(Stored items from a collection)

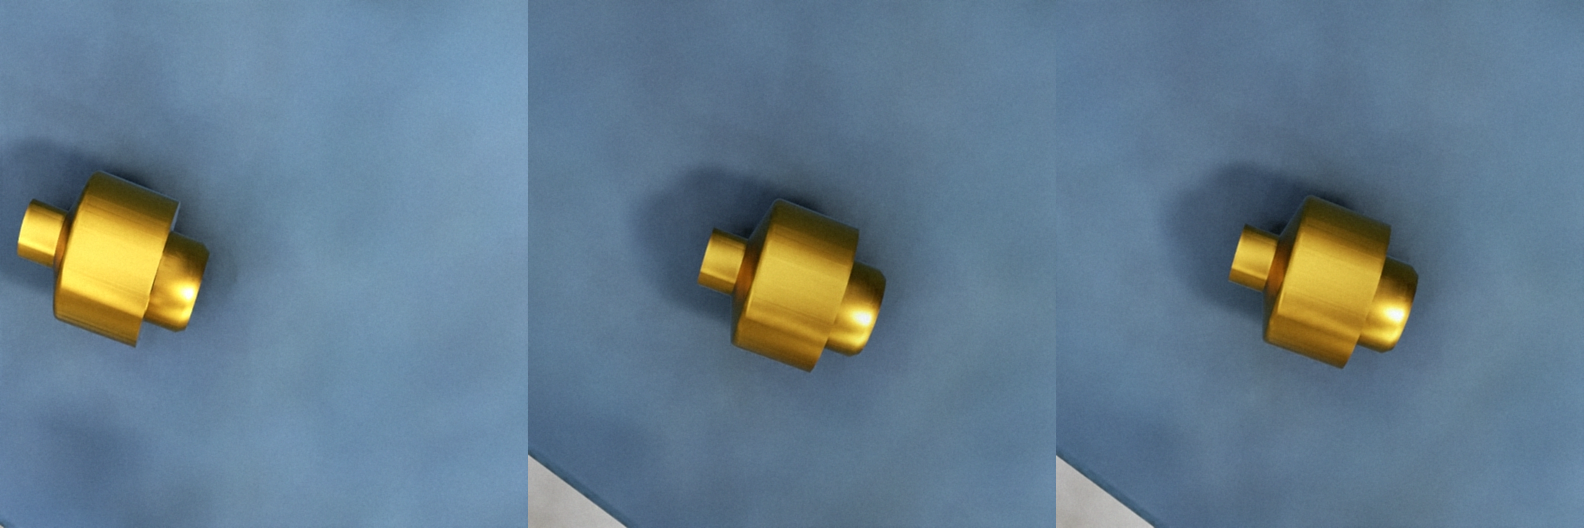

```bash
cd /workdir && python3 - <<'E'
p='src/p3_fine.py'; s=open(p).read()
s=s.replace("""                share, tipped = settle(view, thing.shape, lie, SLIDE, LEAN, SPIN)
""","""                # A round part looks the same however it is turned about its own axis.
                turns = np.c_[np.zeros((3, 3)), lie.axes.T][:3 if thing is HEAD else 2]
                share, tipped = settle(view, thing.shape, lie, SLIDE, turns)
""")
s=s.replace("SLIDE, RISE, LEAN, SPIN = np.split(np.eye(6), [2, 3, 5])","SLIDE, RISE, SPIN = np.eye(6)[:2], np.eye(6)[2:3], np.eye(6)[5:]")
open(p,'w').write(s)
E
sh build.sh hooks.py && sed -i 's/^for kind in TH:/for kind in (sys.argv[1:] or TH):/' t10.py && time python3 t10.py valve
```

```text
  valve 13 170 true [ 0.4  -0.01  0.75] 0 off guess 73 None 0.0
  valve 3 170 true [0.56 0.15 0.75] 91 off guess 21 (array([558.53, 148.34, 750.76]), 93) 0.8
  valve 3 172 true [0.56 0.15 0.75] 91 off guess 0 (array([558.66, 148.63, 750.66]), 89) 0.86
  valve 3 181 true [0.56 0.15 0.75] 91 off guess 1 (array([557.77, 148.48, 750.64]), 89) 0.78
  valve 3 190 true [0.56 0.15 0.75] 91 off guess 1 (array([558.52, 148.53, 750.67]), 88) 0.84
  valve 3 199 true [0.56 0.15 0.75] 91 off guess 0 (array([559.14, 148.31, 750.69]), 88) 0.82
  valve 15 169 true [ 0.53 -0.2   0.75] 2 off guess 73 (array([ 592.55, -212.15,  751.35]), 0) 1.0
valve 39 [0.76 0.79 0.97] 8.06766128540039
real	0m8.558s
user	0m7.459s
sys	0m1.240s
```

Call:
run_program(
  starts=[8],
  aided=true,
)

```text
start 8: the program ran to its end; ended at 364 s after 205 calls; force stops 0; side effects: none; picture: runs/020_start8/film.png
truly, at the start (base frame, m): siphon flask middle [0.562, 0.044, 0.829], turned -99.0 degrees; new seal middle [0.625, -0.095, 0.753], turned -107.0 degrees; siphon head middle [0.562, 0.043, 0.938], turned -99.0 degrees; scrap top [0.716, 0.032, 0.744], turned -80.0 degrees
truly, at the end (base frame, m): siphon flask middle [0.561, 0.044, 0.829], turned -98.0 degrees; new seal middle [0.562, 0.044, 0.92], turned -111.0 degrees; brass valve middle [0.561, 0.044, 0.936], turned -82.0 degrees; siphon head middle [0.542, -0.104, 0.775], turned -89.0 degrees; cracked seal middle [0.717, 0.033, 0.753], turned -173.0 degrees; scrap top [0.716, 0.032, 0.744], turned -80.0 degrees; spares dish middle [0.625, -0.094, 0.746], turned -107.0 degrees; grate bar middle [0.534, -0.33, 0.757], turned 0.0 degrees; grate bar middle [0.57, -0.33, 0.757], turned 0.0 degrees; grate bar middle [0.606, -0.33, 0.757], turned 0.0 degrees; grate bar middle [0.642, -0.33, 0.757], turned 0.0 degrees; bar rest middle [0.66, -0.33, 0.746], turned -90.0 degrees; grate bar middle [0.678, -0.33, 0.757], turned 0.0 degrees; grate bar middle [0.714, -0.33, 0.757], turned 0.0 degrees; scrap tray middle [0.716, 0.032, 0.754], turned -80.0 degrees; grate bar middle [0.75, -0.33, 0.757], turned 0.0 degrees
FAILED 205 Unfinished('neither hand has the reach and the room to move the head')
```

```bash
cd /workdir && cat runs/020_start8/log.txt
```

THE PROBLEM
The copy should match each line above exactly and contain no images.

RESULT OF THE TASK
```bash
cd /workdir && python3 - <<'E'
p='src/p3_fine.py'; s=open(p).read()
s=s.replace("""                share, tipped = settle(view, thing.shape, lie, SLIDE, LEAN, SPIN)
""","""                # A round part looks the same however it is turned about its own axis.
                turns = np.c_[np.zeros((3, 3)), lie.axes.T][:3 if thing is HEAD else 2]
                share, tipped = settle(view, thing.shape, lie, SLIDE, turns)
""")
s=s.replace("SLIDE, RISE, LEAN, SPIN = np.split(np.eye(6), [2, 3, 5])","SLIDE, RISE, SPIN = np.eye(6)[:2], np.eye(6)[2:3], np.eye(6)[5:]")
open(p,'w').write(s)
E
sh build.sh hooks.py && sed -i 's/^for kind in TH:/for kind in (sys.argv[1:] or TH):/' t10.py && time python3 t10.py valve
```

```text
  valve 13 170 true [ 0.4  -0.01  0.75] 0 off guess 73 None 0.0
  valve 3 170 true [0.56 0.15 0.75] 91 off guess 21 (array([558.53, 148.34, 750.76]), 93) 0.8
  valve 3 172 true [0.56 0.15 0.75] 91 off guess 0 (array([558.66, 148.63, 750.66]), 89) 0.86
  valve 3 181 true [0.56 0.15 0.75] 91 off guess 1 (array([557.77, 148.48, 750.64]), 89) 0.78
  valve 3 190 true [0.56 0.15 0.75] 91 off guess 1 (array([558.52, 148.53, 750.67]), 88) 0.84
  valve 3 199 true [0.56 0.15 0.75] 91 off guess 0 (array([559.14, 148.31, 750.69]), 88) 0.82
  valve 15 169 true [ 0.53 -0.2   0.75] 2 off guess 73 (array([ 592.55, -212.15,  751.35]), 0) 1.0
valve 39 [0.76 0.79 0.97] 8.06766128540039
real	0m8.558s
user	0m7.459s
sys	0m1.240s
```

Call:
run_program(
  starts=[8],
  aided=true,
)

```text
start 8: the program ran to its end; ended at 364 s after 205 calls; force stops 0; side effects: none; picture: runs/020_start8/film.png
truly, at the start (base frame, m): siphon flask middle [0.562, 0.044, 0.829], turned -99.0 degrees; new seal middle [0.625, -0.095, 0.753], turned -107.0 degrees; siphon head middle [0.562, 0.043, 0.938], turned -99.0 degrees; scrap top [0.716, 0.032, 0.744], turned -80.0 degrees
truly, at the end (base frame, m): siphon flask middle [0.561, 0.044, 0.829], turned -98.0 degrees; new seal middle [0.562, 0.044, 0.92], turned -111.0 degrees; brass valve middle [0.561, 0.044, 0.936], turned -82.0 degrees; siphon head middle [0.542, -0.104, 0.775], turned -89.0 degrees; cracked seal middle [0.717, 0.033, 0.753], turned -173.0 degrees; scrap top [0.716, 0.032, 0.744], turned -80.0 degrees; spares dish middle [0.625, -0.094, 0.746], turned -107.0 degrees; grate bar middle [0.534, -0.33, 0.757], turned 0.0 degrees; grate bar middle [0.57, -0.33, 0.757], turned 0.0 degrees; grate bar middle [0.606, -0.33, 0.757], turned 0.0 degrees; grate bar middle [0.642, -0.33, 0.757], turned 0.0 degrees; bar rest middle [0.66, -0.33, 0.746], turned -90.0 degrees; grate bar middle [0.678, -0.33, 0.757], turned 0.0 degrees; grate bar middle [0.714, -0.33, 0.757], turned 0.0 degrees; scrap tray middle [0.716, 0.032, 0.754], turned -80.0 degrees; grate bar middle [0.75, -0.33, 0.757], turned 0.0 degrees
FAILED 205 Unfinished('neither hand has the reach and the room to move the head')
```

```bash
cd /workdir && cat runs/020_start8/log.txt
```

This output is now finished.